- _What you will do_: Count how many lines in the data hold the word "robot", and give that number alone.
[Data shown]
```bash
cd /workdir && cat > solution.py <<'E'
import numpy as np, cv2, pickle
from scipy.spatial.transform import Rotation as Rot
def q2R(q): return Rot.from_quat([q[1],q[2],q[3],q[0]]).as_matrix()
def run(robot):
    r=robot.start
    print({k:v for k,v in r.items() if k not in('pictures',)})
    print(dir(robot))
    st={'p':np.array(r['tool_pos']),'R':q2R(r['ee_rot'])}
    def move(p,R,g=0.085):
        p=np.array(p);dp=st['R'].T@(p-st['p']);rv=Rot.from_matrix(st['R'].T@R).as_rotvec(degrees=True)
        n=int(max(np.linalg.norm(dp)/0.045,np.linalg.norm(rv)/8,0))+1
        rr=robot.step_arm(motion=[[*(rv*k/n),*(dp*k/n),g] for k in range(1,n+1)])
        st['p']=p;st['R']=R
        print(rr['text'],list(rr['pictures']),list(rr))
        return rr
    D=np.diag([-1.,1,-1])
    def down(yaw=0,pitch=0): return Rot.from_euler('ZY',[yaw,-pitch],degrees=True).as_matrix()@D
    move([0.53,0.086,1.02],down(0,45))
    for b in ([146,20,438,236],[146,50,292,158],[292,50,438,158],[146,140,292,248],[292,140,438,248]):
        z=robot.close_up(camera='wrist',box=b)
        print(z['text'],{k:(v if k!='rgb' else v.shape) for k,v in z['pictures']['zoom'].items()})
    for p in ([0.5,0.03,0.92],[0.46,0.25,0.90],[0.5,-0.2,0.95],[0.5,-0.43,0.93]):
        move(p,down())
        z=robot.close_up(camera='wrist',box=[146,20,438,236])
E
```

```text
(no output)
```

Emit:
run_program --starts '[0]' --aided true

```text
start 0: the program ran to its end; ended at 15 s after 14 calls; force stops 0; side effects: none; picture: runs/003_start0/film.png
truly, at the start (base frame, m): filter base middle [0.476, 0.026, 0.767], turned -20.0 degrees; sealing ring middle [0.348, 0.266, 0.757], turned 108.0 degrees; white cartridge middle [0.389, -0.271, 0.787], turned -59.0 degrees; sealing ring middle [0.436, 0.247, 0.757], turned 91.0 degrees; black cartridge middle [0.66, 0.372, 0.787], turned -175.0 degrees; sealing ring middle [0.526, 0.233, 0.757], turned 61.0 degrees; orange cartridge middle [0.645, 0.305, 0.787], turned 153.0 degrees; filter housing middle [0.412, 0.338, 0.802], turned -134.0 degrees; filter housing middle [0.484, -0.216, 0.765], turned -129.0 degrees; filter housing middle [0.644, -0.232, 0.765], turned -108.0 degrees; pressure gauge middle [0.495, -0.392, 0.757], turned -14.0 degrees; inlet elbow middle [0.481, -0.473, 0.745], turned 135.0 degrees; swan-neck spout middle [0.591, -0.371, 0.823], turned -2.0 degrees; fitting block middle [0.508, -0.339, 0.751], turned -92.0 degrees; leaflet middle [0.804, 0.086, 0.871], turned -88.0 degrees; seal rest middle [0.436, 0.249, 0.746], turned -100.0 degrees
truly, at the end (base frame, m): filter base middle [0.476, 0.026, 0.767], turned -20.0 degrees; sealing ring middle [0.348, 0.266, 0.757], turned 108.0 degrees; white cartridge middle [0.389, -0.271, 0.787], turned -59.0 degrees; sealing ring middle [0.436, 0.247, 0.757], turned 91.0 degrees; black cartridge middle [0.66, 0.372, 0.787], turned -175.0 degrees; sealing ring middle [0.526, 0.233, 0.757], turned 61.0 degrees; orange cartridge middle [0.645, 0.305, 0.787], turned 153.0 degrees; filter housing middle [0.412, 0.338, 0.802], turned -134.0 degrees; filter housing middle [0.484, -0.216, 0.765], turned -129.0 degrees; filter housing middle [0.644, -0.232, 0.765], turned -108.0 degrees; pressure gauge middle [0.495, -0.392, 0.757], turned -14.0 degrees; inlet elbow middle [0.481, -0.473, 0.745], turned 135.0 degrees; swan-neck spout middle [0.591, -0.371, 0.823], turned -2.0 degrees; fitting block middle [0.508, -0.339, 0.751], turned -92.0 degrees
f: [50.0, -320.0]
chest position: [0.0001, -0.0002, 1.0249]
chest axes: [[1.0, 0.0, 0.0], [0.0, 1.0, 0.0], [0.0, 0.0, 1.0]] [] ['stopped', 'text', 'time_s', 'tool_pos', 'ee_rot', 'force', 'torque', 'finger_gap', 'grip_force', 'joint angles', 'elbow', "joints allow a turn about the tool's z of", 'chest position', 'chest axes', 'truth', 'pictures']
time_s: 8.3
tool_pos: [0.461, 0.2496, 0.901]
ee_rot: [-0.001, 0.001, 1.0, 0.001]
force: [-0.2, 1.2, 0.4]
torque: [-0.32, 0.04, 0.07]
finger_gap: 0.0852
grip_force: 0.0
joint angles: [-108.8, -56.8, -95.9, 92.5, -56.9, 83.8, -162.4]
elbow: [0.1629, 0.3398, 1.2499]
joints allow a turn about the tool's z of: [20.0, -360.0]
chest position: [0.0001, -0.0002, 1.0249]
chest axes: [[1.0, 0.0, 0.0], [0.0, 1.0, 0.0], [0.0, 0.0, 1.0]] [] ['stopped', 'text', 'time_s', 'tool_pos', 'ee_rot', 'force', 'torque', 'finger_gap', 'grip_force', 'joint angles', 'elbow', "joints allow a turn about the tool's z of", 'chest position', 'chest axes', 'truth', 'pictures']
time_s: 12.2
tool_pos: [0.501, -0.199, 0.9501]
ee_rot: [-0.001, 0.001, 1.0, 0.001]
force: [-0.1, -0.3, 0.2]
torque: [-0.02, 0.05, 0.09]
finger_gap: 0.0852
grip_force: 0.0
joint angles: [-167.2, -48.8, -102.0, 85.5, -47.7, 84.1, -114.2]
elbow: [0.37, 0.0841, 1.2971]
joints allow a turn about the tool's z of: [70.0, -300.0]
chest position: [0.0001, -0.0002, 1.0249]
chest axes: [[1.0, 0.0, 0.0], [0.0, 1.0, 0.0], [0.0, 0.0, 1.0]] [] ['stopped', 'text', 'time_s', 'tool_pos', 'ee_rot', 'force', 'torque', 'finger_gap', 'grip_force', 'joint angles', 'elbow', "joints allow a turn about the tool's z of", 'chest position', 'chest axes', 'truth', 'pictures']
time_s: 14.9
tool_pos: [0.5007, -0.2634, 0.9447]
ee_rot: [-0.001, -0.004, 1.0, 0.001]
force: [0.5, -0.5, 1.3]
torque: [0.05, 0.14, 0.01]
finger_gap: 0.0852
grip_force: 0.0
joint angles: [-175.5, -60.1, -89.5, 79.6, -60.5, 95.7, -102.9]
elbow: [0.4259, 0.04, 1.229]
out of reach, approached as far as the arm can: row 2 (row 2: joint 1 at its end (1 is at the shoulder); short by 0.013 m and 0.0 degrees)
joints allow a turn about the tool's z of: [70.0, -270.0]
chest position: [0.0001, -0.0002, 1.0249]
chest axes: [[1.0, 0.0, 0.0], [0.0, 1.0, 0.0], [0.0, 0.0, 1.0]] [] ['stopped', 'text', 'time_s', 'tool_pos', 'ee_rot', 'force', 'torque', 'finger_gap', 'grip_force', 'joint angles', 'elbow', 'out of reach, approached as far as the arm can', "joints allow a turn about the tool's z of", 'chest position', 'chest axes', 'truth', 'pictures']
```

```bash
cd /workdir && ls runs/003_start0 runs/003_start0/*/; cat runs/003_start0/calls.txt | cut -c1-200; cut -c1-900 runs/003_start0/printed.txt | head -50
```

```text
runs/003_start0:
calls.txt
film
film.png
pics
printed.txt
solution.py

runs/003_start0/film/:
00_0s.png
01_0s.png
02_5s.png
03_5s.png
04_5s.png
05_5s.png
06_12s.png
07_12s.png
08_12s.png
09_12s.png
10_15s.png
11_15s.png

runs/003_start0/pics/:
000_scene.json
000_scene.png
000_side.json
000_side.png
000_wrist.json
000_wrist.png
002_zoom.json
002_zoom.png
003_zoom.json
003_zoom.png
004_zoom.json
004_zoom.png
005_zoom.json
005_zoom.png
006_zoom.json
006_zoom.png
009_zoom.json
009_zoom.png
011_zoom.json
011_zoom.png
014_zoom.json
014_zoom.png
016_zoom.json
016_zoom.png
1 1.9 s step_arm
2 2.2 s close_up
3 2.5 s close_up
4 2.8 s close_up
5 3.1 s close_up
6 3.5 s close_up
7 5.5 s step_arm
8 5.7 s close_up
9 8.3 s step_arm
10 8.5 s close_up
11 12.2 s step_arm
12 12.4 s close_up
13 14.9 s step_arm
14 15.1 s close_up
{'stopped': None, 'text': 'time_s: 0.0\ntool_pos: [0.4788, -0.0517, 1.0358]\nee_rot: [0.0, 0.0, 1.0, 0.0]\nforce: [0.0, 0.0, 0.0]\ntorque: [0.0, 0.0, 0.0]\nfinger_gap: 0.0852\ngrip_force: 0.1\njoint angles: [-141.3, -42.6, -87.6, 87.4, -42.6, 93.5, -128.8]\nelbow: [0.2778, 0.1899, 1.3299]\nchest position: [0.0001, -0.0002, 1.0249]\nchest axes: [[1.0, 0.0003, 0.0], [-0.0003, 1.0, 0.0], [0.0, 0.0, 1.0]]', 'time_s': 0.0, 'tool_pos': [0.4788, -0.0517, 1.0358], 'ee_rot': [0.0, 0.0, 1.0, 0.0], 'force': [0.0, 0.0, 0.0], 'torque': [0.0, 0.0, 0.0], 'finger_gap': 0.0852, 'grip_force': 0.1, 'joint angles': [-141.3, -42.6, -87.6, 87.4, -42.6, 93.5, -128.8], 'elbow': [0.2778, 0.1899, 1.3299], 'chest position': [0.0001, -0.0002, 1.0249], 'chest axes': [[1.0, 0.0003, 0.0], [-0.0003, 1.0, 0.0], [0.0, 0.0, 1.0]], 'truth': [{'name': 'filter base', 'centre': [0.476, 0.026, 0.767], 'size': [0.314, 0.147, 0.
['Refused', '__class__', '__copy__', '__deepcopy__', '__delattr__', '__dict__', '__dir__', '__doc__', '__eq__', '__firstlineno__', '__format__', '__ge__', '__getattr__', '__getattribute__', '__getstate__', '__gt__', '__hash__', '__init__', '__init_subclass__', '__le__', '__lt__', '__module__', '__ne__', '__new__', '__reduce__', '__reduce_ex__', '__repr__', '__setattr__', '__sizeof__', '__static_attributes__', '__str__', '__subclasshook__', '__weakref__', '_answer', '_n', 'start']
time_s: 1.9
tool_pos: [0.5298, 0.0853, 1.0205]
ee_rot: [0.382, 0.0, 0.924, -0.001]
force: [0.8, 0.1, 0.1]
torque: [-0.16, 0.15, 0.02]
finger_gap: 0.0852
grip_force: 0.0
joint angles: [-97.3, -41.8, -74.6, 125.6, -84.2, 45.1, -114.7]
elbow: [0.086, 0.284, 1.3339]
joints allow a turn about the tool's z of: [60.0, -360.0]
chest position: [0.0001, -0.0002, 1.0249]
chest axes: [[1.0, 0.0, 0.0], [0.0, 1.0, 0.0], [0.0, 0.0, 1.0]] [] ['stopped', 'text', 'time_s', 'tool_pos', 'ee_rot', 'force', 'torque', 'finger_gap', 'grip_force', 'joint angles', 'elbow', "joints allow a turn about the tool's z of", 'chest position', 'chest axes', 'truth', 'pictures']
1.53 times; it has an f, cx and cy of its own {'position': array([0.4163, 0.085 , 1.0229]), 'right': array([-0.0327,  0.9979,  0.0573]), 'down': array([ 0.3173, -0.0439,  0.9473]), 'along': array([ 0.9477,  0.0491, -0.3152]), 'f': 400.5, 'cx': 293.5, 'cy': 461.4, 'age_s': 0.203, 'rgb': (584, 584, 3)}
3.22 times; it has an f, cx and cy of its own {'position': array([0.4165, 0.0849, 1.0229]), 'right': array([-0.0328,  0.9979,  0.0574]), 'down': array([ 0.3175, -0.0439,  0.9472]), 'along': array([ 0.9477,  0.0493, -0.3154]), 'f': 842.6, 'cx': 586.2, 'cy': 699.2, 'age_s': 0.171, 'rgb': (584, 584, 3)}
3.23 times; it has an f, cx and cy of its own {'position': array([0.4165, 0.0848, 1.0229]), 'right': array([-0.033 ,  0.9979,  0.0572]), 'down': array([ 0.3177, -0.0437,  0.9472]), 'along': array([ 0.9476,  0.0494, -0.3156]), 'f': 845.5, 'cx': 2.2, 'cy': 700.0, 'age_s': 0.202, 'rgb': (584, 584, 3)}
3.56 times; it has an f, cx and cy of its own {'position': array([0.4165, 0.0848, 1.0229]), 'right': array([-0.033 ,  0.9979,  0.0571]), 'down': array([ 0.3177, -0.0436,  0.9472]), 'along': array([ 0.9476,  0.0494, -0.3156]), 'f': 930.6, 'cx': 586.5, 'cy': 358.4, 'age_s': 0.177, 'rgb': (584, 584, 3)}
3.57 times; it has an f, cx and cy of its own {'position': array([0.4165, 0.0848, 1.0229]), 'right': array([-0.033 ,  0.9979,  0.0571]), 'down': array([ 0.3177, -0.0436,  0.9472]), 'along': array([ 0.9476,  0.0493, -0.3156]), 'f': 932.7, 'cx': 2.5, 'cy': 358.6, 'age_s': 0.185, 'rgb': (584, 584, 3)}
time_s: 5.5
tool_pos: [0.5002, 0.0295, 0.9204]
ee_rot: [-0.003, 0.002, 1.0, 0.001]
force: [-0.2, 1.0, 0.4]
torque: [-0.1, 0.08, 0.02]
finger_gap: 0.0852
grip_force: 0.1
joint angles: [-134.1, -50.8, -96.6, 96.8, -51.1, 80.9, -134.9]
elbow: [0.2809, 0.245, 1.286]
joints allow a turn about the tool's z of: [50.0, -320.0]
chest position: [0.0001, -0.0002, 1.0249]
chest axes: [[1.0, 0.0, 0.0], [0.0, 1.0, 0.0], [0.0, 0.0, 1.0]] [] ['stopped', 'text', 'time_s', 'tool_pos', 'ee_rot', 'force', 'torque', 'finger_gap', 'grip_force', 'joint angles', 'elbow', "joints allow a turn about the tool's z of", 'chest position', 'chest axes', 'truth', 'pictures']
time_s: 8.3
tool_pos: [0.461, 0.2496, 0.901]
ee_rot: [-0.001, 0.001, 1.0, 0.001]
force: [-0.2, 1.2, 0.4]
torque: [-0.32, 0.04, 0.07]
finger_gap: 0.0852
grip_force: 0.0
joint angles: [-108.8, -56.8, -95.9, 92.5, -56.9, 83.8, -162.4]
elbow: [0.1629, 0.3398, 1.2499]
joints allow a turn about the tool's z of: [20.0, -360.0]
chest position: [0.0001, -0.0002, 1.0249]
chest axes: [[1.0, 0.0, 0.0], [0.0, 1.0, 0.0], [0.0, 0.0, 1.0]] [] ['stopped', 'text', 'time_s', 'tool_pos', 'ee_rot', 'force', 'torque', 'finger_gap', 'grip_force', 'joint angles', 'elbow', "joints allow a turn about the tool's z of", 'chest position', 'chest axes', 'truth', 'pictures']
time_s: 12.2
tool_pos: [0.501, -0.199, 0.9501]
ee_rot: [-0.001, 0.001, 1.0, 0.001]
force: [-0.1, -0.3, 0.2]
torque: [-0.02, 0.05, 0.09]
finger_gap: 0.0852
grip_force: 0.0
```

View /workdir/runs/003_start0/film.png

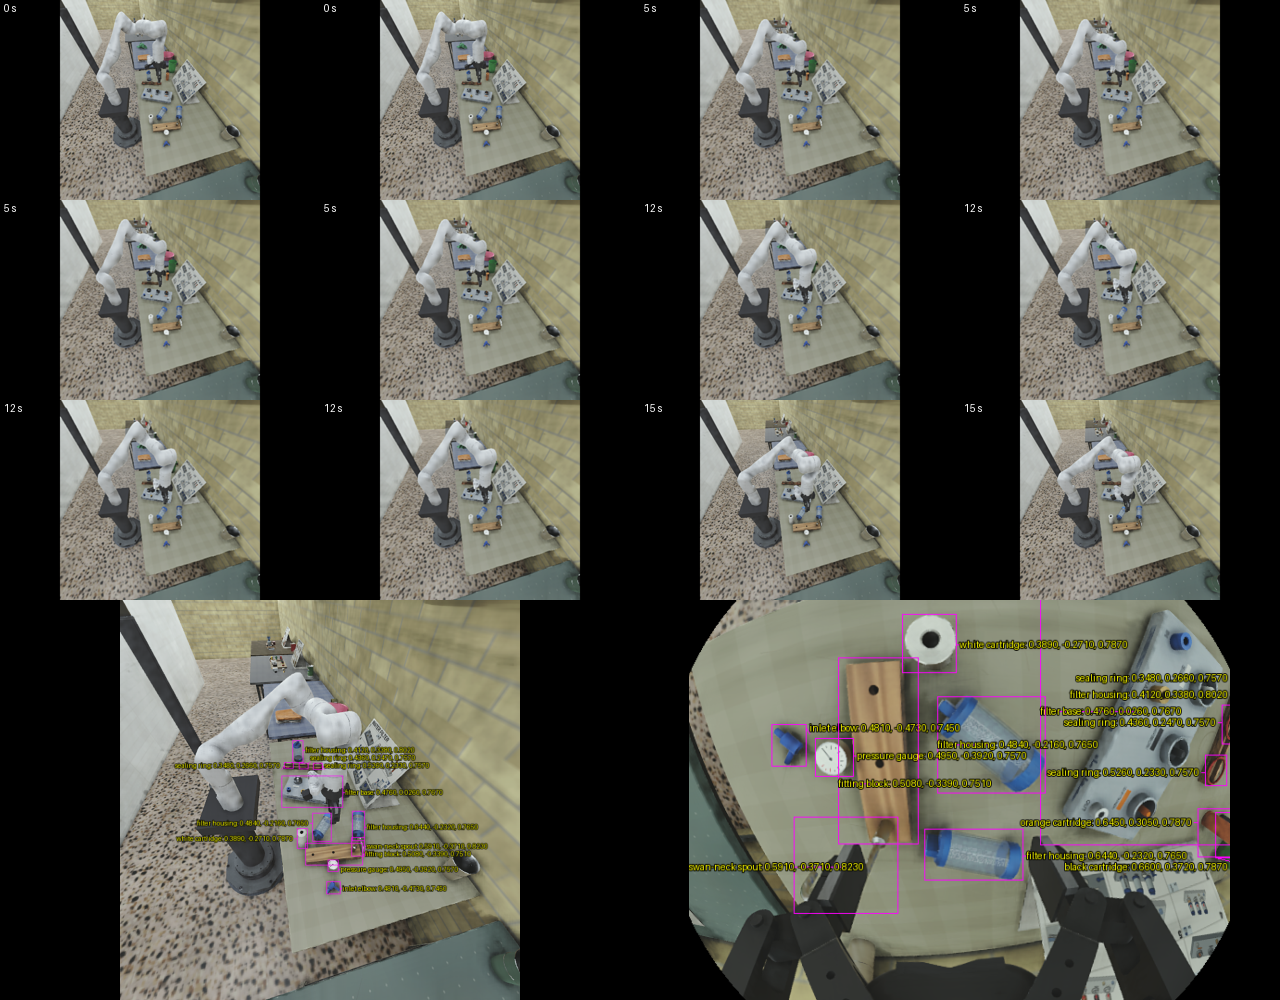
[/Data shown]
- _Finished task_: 6